Nos áudios, há mais de uma conversa entre Vizcarra e a secretária-geral da Presidência, Karem Roca, para organizar visitas de Cisneros, cujo nome artístico é Richard Swing, à sede do Executivo.

Ao iniciar a fala no Congresso, o líder peruano afirmou que “muitos haviam recomendado” que ele não comparecesse à sessão e que deixasse a defesa nas mãos de seu advogado, Roberto Pereira Chumbe.

“Mas eu não sou assim, vim para dar a cara, porque nunca escapei desse tipo de situação nem vou fugir agora. Vou enfrentar essas acusações de frente”, afirmou o presidente.

Vizcarra ainda argumentou que não compete ao Congresso investigar o episódio, e sim ao Ministério Público, e que, após apresentar a defesa, daria sequência a uma viagem por regiões do país afetadas pela pandemia do coronavírus. “Este é o verdadeiro inimigo do Peru hoje, a Covid-19.”

Ele chamou a atenção para a melhora dos números da crise sanitária no país, com leve queda nos casos e mortes em setembro. O Peru, um dos mais afetados pelo vírus na América Latina, registrou, até o momento, 31.146 óbitos e mais de 750 mil infecções confirmadas por coronavírus.

Chumbe, o advogado de Vizcarra, também discursou. Reforçou os argumentos do presidente, de que os áudios não foram periciados e que a investigação de um possível crime deve passar primeiro pelo Ministério Público. “O Congresso pode votar uma vacância do presidente, mas que o faça sobre questões concretas. Não quando estamos numa investigação ainda embrionária de um eventual delito.”

Ele ainda afirmou que não há explicações comprovadas sobre como as gravações foram feitas. “Temos de zelar pelo Estado de Direito, e, num Estado de Direito, é preciso seguir as vias legais para a obtenção de provas. Evidências conseguidas por meios ilegais e informais não podem ser usadas num processo, ainda mais num processo dessa gravidade.”

Após a apresentação da defesa, os parlamentares passaram a se pronunciar.

Entre os que votaram contra o impeachment, está o deputado Reymundo Dioses, porta-voz do Somos Perú, que afirmou não ser “conveniente nem oportuno gerar uma situação de instabilidade por uma mudança de governo a dez meses do fim do mandato presidencial e a sete meses de um processo eleitoral”.

Já María Silupu, do partido fujimorista Força Popular, disse que “esses áudios são a prova de um delito de fraude e de um delito de obstrução da Justiça” e que, por isso, o presidente deve sair.
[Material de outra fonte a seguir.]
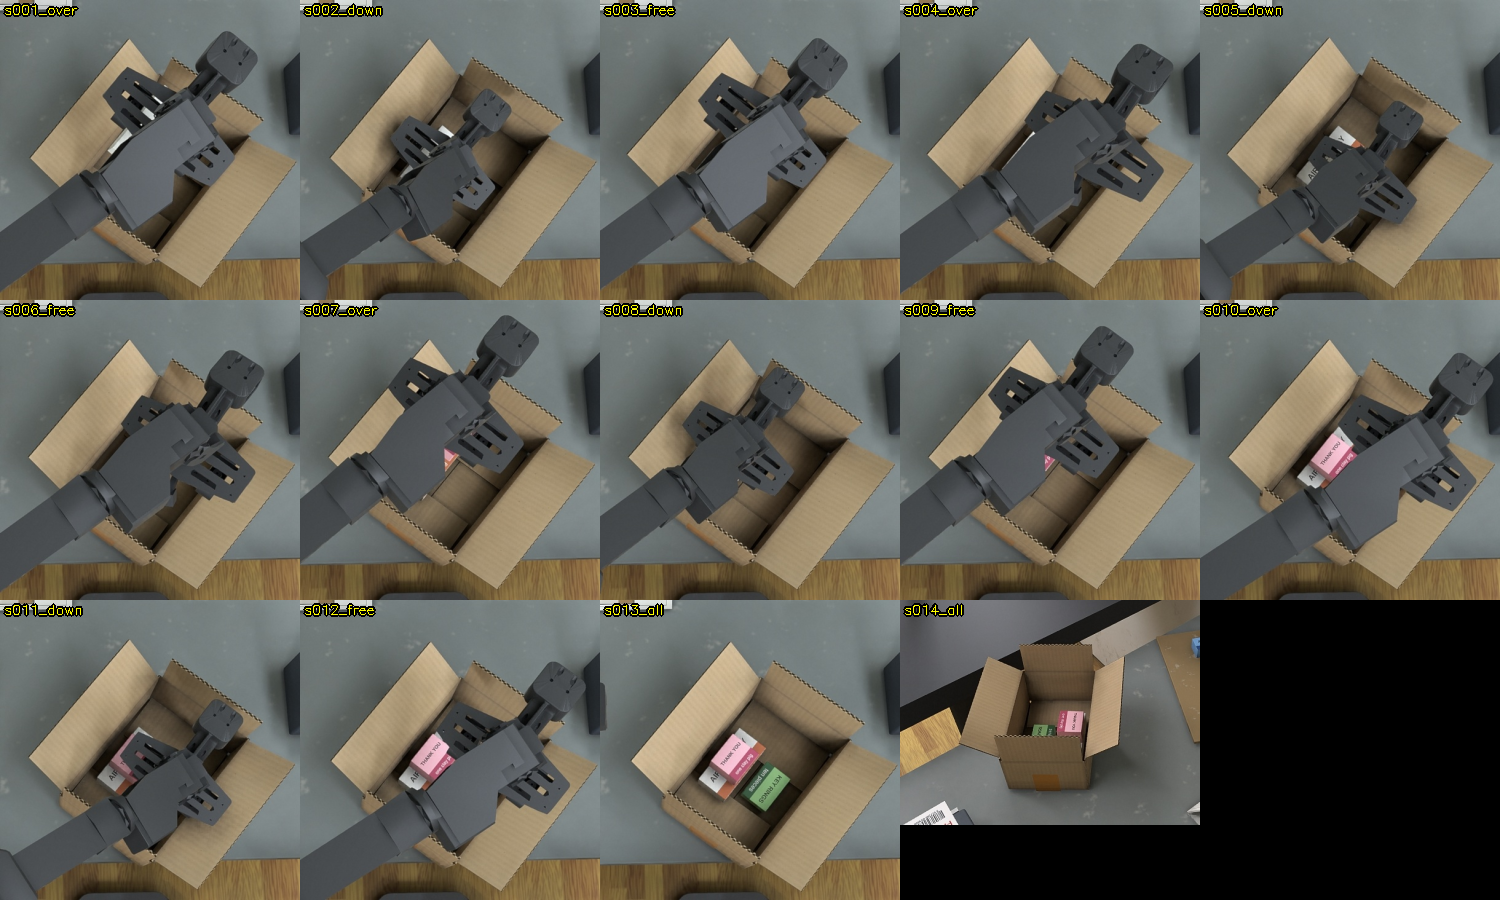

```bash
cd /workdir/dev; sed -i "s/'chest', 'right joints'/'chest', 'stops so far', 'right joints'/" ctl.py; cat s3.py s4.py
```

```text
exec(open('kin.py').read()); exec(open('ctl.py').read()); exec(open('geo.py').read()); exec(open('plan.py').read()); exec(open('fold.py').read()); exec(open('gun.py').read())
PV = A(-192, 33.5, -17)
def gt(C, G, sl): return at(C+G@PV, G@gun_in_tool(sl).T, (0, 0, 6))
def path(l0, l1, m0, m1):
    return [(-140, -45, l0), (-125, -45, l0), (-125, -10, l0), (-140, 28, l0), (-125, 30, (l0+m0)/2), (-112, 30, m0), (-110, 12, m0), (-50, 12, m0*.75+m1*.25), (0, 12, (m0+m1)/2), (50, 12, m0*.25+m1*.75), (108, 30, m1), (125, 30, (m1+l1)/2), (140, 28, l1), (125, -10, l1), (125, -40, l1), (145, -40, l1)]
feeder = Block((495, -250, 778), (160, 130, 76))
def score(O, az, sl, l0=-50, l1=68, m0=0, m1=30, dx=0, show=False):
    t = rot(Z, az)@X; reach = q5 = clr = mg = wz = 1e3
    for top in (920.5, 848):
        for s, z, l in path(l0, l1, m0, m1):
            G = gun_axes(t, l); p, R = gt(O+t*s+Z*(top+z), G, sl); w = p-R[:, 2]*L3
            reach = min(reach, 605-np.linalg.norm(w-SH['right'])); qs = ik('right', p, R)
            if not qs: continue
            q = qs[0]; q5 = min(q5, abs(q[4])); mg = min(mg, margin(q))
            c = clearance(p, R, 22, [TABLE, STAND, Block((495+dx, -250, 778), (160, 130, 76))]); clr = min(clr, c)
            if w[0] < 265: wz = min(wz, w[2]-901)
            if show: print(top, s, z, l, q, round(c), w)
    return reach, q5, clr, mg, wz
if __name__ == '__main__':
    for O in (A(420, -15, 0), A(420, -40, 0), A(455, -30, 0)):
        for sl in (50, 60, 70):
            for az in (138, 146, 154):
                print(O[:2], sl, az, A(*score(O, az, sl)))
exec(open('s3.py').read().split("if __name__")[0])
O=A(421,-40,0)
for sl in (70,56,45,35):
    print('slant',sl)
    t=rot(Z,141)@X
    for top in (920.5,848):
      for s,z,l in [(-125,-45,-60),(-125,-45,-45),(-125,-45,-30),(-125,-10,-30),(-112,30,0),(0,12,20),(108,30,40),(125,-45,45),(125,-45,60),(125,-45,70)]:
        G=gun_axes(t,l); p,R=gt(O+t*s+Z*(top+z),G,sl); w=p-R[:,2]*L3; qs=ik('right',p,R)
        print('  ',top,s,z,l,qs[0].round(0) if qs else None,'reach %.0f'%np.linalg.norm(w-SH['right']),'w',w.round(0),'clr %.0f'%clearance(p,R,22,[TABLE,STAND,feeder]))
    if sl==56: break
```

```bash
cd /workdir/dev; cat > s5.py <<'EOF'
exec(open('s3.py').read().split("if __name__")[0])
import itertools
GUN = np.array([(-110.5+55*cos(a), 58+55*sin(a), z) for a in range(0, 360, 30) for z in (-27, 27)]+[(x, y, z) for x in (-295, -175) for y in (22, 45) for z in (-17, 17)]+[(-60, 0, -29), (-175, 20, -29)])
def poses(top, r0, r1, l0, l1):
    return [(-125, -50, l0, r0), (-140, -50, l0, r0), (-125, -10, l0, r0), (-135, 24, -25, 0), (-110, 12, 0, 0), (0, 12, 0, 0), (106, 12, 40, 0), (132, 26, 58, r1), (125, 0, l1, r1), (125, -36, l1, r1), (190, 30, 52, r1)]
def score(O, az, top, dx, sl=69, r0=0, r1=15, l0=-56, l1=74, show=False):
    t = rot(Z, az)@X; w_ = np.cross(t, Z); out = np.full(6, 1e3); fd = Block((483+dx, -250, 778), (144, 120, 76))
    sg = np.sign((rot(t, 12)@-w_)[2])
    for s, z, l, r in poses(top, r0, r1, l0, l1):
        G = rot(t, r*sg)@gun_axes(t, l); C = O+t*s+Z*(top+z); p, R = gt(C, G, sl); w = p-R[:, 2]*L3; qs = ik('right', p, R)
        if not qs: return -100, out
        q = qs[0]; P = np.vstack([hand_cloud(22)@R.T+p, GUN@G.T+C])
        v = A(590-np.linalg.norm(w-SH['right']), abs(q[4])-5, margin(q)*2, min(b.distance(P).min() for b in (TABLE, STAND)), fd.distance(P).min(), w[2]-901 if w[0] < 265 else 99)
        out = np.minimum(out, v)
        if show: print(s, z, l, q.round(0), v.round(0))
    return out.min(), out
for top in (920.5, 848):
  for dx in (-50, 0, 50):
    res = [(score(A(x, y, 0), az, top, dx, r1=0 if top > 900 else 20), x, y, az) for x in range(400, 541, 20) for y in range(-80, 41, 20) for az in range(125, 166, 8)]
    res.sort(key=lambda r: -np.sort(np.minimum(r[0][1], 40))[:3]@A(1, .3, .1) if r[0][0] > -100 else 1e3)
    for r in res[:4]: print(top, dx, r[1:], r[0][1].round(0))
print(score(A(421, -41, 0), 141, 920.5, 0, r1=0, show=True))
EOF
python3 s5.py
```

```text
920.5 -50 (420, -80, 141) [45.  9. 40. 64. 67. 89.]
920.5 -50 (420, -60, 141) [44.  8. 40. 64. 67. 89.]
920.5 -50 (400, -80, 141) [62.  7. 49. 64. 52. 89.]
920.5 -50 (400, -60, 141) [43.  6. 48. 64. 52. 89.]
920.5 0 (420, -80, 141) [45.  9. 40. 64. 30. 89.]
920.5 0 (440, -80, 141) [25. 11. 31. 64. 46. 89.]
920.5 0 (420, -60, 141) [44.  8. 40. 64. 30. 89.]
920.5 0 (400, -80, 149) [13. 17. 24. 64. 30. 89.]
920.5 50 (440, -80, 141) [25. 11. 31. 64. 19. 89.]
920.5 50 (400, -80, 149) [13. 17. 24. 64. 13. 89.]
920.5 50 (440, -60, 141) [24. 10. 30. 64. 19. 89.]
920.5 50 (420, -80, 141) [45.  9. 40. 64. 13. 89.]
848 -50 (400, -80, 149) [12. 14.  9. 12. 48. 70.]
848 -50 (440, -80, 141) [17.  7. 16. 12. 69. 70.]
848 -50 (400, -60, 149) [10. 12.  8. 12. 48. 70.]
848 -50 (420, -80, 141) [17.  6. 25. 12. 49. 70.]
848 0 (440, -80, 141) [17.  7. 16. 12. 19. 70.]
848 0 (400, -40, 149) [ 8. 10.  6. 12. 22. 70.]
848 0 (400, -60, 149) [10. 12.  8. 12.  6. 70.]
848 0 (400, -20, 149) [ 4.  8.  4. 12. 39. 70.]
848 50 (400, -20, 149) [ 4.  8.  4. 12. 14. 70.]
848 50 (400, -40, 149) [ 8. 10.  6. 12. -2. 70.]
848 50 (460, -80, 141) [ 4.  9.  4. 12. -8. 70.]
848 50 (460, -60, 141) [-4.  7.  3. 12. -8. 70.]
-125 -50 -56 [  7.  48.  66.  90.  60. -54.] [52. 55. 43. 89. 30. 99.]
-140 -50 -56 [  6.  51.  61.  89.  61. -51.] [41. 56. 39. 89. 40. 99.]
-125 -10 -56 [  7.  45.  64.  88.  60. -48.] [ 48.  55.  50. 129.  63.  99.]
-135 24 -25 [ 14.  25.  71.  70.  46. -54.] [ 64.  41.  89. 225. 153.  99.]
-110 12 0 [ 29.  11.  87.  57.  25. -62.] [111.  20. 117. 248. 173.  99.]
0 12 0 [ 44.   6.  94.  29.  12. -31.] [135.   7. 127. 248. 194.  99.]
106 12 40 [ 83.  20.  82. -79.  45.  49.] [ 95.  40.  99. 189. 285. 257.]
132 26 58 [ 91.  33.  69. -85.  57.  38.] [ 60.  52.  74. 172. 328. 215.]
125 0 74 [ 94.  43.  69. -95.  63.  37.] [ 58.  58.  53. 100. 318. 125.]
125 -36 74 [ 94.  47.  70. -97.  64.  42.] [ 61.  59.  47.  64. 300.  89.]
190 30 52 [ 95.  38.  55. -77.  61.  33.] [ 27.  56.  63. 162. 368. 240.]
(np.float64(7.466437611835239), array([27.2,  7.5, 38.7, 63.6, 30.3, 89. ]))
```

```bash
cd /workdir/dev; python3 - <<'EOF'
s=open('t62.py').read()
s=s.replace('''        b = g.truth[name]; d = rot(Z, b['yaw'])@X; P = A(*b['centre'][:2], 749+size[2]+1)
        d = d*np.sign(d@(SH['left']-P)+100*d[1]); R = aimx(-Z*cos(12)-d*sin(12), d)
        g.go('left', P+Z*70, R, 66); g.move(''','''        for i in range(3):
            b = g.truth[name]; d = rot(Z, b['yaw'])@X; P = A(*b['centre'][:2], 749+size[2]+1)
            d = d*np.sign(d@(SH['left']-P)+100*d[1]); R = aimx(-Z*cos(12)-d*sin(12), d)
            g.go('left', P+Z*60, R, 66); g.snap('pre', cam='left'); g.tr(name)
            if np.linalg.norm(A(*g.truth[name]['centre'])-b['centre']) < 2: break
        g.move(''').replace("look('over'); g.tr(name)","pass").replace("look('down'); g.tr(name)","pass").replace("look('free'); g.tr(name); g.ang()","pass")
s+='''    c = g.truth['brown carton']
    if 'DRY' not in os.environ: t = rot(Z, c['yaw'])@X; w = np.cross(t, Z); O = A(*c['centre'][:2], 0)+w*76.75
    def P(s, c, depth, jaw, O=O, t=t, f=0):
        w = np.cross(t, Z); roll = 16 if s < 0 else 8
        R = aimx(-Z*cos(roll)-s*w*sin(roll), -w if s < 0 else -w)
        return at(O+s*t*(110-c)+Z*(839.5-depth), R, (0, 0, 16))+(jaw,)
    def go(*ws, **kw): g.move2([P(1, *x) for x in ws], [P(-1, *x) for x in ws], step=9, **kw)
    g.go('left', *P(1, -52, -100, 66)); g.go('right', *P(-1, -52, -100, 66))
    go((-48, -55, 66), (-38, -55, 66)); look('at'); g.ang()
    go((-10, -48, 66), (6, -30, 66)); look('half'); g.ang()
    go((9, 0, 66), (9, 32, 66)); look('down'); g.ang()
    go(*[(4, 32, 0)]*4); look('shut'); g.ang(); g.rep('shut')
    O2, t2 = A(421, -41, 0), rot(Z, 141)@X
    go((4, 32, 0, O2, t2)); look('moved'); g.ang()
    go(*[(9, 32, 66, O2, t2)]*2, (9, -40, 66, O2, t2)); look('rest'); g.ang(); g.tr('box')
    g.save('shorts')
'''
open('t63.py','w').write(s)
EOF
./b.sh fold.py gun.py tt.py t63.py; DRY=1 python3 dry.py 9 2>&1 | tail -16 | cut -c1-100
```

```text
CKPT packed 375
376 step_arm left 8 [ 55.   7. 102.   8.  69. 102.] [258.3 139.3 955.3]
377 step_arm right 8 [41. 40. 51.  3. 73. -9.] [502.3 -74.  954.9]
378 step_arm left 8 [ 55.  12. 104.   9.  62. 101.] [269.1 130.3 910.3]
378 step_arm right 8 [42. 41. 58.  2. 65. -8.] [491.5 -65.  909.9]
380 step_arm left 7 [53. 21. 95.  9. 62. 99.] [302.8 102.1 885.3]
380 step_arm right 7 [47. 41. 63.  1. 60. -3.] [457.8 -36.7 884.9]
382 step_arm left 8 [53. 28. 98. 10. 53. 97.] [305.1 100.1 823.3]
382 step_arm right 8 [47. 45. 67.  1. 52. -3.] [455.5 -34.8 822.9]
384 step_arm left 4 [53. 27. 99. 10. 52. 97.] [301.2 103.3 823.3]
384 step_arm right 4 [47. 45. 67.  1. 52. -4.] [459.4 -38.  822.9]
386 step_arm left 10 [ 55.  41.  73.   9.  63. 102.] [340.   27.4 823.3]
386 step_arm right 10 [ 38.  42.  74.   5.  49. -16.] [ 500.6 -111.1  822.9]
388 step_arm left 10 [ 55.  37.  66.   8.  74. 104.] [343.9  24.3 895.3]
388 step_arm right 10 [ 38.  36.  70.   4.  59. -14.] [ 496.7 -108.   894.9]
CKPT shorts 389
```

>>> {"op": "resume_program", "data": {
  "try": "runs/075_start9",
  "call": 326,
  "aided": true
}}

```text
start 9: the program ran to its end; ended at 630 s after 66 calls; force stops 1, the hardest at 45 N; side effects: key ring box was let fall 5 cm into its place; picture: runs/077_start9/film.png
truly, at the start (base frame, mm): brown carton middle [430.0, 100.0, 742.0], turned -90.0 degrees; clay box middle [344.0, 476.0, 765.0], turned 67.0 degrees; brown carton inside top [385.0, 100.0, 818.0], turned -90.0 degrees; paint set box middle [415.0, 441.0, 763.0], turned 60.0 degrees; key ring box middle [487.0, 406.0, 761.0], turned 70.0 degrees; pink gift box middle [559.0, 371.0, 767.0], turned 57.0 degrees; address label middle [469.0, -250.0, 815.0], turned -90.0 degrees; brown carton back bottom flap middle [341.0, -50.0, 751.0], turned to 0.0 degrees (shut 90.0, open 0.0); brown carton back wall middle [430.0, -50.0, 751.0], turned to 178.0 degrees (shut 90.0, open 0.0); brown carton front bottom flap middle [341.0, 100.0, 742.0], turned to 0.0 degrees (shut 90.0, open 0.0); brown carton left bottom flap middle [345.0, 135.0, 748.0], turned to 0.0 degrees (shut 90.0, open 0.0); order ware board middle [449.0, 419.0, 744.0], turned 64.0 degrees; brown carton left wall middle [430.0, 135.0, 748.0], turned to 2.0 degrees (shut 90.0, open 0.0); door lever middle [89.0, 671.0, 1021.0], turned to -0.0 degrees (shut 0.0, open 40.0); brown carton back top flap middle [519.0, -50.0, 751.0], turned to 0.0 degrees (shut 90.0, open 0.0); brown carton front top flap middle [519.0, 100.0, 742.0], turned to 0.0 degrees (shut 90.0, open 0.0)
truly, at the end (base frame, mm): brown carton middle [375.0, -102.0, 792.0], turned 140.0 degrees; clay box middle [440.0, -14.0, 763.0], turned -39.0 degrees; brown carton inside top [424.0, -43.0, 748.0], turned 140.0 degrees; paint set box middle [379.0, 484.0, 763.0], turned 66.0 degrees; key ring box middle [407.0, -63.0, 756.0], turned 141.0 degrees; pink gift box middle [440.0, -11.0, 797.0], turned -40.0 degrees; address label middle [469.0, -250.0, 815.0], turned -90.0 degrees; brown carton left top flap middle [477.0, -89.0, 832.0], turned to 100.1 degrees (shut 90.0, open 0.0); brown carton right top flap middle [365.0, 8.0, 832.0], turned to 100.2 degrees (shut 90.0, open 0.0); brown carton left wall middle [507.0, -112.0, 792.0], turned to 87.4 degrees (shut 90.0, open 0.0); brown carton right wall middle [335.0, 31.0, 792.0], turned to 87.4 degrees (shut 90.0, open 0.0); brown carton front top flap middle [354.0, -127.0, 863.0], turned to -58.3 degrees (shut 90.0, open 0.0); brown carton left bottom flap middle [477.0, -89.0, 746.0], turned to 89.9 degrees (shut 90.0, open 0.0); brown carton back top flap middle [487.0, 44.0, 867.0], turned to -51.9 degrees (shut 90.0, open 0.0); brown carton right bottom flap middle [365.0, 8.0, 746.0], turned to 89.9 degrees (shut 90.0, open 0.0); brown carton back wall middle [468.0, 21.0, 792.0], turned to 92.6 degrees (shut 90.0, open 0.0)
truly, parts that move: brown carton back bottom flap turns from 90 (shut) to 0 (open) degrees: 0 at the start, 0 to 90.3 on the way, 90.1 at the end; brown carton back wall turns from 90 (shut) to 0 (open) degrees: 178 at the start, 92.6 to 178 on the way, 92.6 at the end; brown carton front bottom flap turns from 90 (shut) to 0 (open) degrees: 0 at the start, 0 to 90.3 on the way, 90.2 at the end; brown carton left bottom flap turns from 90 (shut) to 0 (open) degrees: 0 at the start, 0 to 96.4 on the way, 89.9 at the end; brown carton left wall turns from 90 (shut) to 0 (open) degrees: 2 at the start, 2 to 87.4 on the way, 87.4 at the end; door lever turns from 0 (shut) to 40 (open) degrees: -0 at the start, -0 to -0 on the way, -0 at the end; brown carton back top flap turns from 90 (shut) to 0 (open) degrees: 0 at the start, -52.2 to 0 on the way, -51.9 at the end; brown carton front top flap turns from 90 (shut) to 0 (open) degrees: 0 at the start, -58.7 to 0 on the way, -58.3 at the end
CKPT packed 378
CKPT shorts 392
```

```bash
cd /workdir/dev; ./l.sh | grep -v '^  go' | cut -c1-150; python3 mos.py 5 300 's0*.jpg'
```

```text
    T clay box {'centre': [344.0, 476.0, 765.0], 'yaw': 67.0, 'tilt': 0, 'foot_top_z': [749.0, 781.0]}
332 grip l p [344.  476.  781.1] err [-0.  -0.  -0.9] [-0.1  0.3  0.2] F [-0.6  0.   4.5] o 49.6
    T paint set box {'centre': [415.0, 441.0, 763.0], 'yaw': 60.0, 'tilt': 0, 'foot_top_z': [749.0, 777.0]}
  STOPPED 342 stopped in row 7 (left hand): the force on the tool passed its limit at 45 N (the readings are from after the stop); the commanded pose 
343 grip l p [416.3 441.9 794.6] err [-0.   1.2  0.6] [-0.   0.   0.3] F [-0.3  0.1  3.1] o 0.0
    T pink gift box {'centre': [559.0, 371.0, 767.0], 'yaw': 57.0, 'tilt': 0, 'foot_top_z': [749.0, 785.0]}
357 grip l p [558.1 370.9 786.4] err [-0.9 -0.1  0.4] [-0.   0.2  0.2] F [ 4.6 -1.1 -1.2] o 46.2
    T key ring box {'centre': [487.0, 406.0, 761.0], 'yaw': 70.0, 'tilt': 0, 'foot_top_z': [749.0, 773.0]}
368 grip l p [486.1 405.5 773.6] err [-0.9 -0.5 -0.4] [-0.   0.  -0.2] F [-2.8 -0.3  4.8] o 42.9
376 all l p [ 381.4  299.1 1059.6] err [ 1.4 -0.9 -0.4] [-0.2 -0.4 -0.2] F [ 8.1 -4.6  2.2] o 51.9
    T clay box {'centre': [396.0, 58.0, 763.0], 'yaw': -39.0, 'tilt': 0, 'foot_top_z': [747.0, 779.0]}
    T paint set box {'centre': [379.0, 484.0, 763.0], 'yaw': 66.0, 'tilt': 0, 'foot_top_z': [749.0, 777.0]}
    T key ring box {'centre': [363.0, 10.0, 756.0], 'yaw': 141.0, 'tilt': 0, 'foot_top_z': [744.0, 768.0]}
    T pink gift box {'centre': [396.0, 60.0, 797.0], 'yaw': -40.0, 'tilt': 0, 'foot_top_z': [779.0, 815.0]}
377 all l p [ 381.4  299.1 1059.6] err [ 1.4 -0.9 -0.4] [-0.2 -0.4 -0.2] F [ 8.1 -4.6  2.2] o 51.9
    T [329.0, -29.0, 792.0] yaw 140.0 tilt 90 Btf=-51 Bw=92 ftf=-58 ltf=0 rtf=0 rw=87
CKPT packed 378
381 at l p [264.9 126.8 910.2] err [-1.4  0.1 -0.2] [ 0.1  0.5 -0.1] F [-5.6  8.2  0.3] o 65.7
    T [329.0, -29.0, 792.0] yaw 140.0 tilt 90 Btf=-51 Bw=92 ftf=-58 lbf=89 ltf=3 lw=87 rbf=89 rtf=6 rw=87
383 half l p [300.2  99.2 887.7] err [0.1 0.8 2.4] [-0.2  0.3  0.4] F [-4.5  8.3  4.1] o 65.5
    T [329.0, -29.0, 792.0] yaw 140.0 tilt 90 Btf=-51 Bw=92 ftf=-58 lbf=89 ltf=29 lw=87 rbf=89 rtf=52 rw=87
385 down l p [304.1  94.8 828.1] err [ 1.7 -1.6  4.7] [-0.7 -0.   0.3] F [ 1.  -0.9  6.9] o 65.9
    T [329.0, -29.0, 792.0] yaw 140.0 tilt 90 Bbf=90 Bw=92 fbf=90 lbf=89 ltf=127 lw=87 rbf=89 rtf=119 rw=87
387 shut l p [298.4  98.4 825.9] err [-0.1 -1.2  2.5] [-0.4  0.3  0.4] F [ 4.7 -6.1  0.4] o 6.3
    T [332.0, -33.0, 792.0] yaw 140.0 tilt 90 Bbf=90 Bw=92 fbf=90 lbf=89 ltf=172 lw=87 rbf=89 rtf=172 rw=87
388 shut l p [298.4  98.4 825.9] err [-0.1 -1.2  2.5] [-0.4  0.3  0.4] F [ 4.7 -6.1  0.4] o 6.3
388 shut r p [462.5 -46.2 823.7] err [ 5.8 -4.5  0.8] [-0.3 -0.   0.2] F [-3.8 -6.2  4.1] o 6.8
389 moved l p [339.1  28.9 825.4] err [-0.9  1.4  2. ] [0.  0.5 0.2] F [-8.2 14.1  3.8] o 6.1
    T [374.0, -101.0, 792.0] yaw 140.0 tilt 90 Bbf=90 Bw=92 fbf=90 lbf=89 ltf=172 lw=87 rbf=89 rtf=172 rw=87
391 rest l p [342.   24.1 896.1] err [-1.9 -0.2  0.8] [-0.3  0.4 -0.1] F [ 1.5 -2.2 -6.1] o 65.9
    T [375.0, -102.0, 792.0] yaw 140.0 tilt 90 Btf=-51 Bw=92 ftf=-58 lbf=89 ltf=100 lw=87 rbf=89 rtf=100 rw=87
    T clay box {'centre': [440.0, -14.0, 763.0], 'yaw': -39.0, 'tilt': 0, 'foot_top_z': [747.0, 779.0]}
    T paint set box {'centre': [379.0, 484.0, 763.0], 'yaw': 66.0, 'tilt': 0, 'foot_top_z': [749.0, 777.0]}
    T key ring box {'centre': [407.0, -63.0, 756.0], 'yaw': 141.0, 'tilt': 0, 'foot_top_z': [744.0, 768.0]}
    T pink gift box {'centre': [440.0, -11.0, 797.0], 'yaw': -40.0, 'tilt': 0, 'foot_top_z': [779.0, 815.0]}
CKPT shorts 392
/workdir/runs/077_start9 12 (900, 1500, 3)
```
A líder do Força Popular, Keiko Fujimori, no entanto, manifestou-se contra o afastamento —ela participou virtualmente porque cumpre prisão domiciliar por conta do escândalo da Odebrecht.

Omar Chehade, do Alianza para el Congreso, sugeriu outra solução. “O presidente está deslegitimado, não tem autoridade moral para governar o país e deveria renunciar.”